EXECUTIVE OFFICER COMPENSATION

- - Chief Executive Officer

  Mr. Aldinger's 2000 base salary was determined by the Committee through an
evaluation of his prior year's performance, value to the company and market data
prepared by Frederic W. Cook & Co., Inc. With the goal to keep most of Mr.
Aldinger's compensation at risk and related to corporate financial performance,
Mr. Aldinger was not awarded any salary increase. His last salary increase was
in September, 1998, which was in recognition of his increased duties and
responsibilities as a result of the successful merger with Beneficial
Corporation.

  Mr. Aldinger's annual cash bonus was determined based on the satisfaction of
shared corporate objective financial performance goals as well as qualitative
goals relating to improvement and diversity of our middle management team. The
shared financial performance goals for Mr. Aldinger were: (a) targeted earnings
per share, (b) targeted return on equity, (c) targeted receivable growth, (d)
targeted revenue growth, (e) targeted tangible equity to managed assets, and (f)
targeted increase in the number of our products used per our customer. During
2000 Household achieved superior operating results. Earnings per share

                                        12
   16

rose 16% to the highest level in our 123-year history, return on equity
surpassed 23%, receivables grew over 22%, managed revenues increased 18%, return
on managed assets was 2%, and the number of products our customers use increased
10%. As a result, Mr. Aldinger satisfied all targeted financial performance
goals as well as his qualitative goals set by the Committee. In accordance with
the intent and purposes of the 1998 Key Executive Bonus Plan, a bonus pool of
$41,000,000 was generated based on 2000 financial results. Mr. Aldinger's
maximum bonus opportunity for 2000, as set by the Committee, was 20% of the
pool, or $8,200,000. The Committee approved a 2000 bonus of $4,000,000 to Mr.
Aldinger, which represented 10% of the pool, based on his excellent performance
and market data on comparable positions.

  In 2000, the Committee also approved an amendment to Mr. Aldinger's
Supplemental Executive Retirement Plan ("SERP") to add a 20 year pension service
and benefit credit. This amendment was made to Mr. Aldinger's SERP to make it
more consistent with SERP arrangements typically provided to Chief Executive
Officers in the financial services industry, based on market data prepared by
Arthur Andersen LLP.

- - Other Executive Officers

  The other executive officers reviewed by the Committee and named in this Proxy
Statement were also paid annual bonuses under the 1998 Key Executive Bonus Plan
based on (i) position level, which determines the maximum percentage of the
bonus pool which may be awarded (this ranges from 3% to 11%) and (ii)
achievement of certain shared Household objective financial performance goals,
of which the results for 2000 are discussed above, and (iii) the satisfaction of
specific individual objective and subjective performance goals relating to the
company and their individual business unit. No executive officer received the
maximum amount permitted by the Plan.

- - Long-Term Incentive Compensation

  In 2000, awards made to executive officers under the 1996 Long-Term Executive
Incentive Compensation Plan were comprised of stock options (as discussed on
page 18) and the one-time special grant of restricted stock rights (discussed on
page 16). The Committee believes that compensation based on an increase of our
Common Stock price is an appropriate method of providing long-term incentives as
it is directly related to our financial performance and maintains a significant
portion of the executive's total compensation at-risk.

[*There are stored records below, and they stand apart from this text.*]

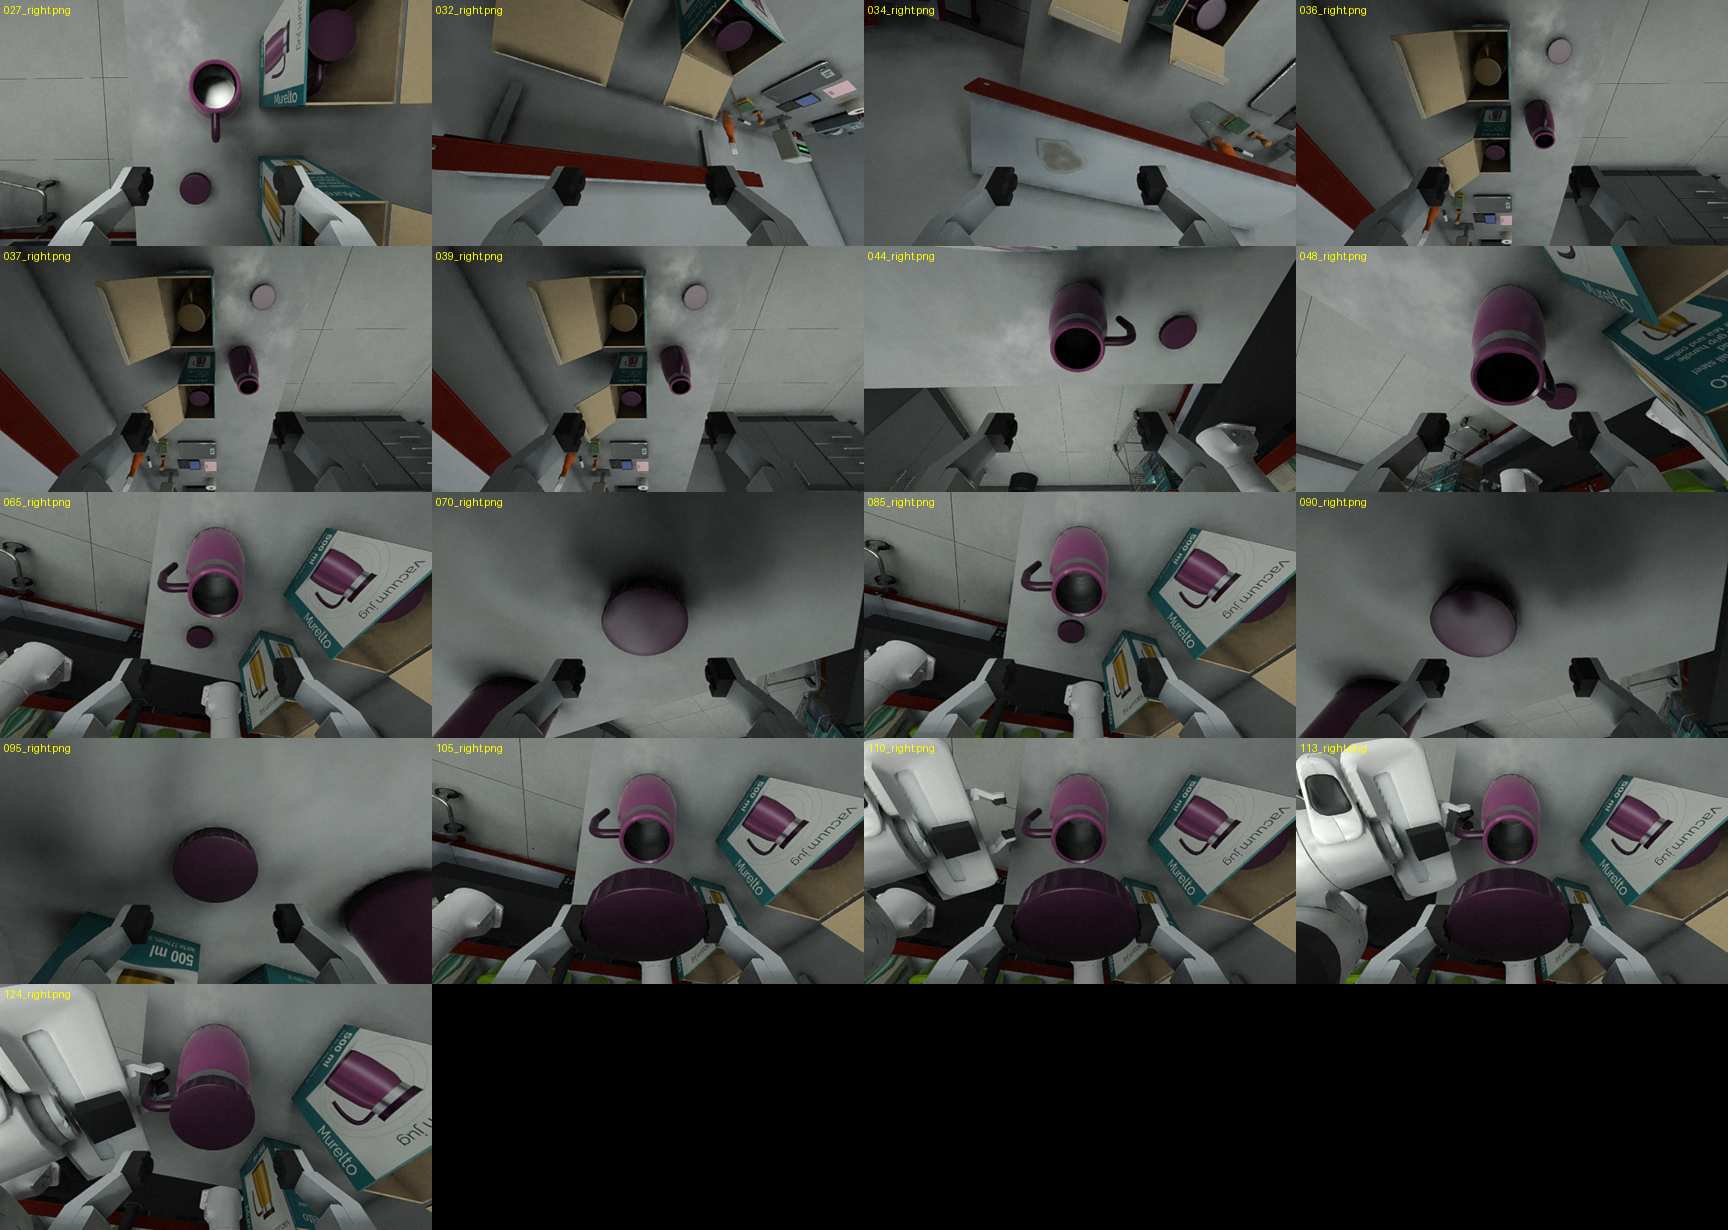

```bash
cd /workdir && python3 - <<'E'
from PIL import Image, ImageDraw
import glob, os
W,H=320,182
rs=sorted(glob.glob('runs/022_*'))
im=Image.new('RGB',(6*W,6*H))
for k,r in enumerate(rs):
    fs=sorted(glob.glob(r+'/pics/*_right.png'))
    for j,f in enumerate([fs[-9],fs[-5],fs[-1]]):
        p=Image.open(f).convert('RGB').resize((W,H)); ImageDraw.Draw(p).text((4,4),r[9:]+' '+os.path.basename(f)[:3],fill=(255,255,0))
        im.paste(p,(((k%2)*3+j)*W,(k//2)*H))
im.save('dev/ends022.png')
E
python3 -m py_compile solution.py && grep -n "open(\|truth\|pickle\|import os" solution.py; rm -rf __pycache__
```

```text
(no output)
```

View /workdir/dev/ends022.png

  The Committee believes a long-term award must be meaningful in order to
provide the best incentive and retain the best executives. Our aim is to provide
a compensation package that rewards superior performance. The Committee's stock
option award recommendation was based on a review of each executive's
performance for the year, the executive's value to the company, previous option
awards, and competitive information provided by Frederic W. Cook & Co., Inc. No
specific weight was accorded to any of the factors noted in this decision
process. The Committee's one-time special RSR award was based on many factors.
The most significant factor was retention concerns given the depressed market
value of financial stocks at that time as well as the eligibility of many key
executives to retire with full retirement benefits in the near term. The
Committee based its award determination on market research of similar awards
made by Household's competitors in the financial services industry. Mr. Bangs
was not granted any of the special RSRs given his retirement plans.

TAX DEDUCTIBILITY

  We established compensation programs that we believe meet all the current
tests required for compensation to be deductible to us for federal income tax
purposes. The Committee has directed the company to modify, when necessary,
compensation plans for its executive officers to maximize our federal tax
deduction. The Committee reserves the right to use good independent judgment, on
a case by case basis, to make nondeductible awards to reward employees for
excellent service or recruit new executives while taking into consideration the
financial effects such action may have on the company.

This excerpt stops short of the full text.